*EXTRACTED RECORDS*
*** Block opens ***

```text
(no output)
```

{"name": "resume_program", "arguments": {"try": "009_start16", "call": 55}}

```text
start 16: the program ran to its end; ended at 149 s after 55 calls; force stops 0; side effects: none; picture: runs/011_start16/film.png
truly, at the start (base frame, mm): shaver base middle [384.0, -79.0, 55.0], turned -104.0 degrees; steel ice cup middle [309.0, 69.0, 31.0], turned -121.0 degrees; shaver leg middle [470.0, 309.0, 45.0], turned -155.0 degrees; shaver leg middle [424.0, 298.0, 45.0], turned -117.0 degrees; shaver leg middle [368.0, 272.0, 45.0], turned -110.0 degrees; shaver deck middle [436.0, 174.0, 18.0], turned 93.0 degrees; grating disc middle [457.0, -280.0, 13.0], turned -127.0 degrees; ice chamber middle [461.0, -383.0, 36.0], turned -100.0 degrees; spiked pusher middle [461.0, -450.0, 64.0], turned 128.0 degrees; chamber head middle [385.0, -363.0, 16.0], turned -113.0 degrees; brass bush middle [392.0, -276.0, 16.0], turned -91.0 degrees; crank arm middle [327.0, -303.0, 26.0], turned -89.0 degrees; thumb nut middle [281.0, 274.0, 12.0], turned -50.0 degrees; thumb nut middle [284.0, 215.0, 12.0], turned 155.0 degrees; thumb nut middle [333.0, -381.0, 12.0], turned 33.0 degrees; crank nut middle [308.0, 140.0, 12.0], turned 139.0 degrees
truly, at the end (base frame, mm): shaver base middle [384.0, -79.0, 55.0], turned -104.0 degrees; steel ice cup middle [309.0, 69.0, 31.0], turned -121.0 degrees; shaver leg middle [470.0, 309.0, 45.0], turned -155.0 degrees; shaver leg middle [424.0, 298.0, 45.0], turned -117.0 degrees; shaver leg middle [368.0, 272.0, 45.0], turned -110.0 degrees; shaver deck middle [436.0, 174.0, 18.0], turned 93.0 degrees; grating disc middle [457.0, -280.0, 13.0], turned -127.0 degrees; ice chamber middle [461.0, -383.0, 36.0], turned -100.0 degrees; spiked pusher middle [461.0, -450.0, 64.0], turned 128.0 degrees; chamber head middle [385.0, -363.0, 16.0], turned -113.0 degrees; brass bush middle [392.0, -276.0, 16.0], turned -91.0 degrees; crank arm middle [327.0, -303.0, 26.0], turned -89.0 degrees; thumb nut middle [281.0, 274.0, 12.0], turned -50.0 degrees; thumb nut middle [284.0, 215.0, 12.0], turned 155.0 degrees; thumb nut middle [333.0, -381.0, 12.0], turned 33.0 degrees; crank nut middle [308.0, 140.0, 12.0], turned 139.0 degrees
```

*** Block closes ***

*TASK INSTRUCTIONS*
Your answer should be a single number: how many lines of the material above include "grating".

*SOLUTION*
2